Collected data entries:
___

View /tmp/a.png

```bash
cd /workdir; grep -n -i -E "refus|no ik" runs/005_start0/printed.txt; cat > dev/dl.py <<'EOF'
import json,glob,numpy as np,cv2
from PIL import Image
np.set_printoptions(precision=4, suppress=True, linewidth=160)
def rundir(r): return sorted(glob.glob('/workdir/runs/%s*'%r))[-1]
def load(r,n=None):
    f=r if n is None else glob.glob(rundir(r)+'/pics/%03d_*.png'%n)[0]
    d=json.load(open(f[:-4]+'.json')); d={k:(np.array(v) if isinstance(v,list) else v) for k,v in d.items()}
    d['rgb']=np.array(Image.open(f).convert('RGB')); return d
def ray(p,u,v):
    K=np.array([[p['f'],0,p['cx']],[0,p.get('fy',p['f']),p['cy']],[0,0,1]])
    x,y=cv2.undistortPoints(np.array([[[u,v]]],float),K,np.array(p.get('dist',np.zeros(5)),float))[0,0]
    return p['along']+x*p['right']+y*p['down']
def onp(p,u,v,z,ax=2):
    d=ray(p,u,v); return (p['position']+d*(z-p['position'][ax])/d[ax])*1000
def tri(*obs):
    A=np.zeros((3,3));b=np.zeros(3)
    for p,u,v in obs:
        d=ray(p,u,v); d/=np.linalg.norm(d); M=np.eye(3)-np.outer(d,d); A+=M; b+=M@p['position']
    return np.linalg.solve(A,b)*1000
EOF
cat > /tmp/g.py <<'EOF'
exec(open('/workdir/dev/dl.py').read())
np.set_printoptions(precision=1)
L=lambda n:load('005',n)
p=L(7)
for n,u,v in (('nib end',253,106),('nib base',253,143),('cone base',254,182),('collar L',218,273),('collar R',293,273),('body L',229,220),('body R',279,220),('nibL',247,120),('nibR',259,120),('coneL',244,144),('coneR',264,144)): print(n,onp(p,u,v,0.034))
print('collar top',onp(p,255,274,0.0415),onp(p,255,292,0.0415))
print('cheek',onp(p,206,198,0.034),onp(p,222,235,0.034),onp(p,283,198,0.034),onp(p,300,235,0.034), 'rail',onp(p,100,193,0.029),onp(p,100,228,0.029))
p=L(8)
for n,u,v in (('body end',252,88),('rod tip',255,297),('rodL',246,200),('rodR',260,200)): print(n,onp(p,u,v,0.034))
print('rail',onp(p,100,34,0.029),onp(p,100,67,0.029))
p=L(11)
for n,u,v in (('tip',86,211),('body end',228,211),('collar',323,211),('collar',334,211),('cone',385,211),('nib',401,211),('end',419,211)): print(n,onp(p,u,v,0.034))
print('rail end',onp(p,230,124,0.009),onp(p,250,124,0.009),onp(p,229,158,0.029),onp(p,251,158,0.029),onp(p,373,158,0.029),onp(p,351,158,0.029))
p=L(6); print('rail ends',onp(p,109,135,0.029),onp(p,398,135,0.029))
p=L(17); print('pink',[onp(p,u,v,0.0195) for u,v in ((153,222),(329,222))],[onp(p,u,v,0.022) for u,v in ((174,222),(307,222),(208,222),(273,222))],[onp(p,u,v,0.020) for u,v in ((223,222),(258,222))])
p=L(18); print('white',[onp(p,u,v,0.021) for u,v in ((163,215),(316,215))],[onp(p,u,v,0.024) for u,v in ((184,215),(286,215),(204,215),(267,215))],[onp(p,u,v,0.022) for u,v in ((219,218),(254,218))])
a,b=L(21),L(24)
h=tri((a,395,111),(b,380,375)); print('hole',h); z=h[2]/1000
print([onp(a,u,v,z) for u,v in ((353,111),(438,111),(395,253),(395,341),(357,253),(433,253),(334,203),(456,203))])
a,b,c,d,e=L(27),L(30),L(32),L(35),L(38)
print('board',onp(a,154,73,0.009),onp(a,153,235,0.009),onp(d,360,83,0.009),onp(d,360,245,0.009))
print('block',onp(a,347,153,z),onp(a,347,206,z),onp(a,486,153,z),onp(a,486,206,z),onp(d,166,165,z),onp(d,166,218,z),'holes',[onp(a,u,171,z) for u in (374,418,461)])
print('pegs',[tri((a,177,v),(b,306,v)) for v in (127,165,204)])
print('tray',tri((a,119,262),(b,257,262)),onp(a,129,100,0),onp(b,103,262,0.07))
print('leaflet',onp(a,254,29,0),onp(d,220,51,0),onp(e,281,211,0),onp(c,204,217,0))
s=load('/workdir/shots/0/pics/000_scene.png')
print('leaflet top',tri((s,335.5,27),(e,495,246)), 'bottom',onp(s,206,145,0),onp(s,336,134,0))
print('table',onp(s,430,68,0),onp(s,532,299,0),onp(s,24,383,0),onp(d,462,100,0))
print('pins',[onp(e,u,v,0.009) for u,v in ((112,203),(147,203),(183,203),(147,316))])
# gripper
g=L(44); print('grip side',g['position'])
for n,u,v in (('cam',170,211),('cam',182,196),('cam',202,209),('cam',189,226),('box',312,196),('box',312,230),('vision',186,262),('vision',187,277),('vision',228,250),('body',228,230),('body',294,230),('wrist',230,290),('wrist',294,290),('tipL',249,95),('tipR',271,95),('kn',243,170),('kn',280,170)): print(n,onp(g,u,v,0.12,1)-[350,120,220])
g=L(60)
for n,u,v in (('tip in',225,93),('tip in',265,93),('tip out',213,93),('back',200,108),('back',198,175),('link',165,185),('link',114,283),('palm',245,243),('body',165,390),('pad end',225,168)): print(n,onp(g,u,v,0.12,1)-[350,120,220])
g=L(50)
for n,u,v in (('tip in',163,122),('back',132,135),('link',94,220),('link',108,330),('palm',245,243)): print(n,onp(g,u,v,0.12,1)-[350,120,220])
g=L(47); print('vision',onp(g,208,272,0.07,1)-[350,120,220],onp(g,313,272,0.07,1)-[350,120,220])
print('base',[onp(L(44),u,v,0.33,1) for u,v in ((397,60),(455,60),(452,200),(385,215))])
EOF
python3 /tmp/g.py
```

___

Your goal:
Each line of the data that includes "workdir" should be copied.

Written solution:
cd /workdir; grep -n -i -E "refus|no ik" runs/005_start0/printed.txt; cat > dev/dl.py <<'EOF'
def rundir(r): return sorted(glob.glob('/workdir/runs/%s*'%r))[-1]
exec(open('/workdir/dev/dl.py').read())
s=load('/workdir/shots/0/pics/000_scene.png')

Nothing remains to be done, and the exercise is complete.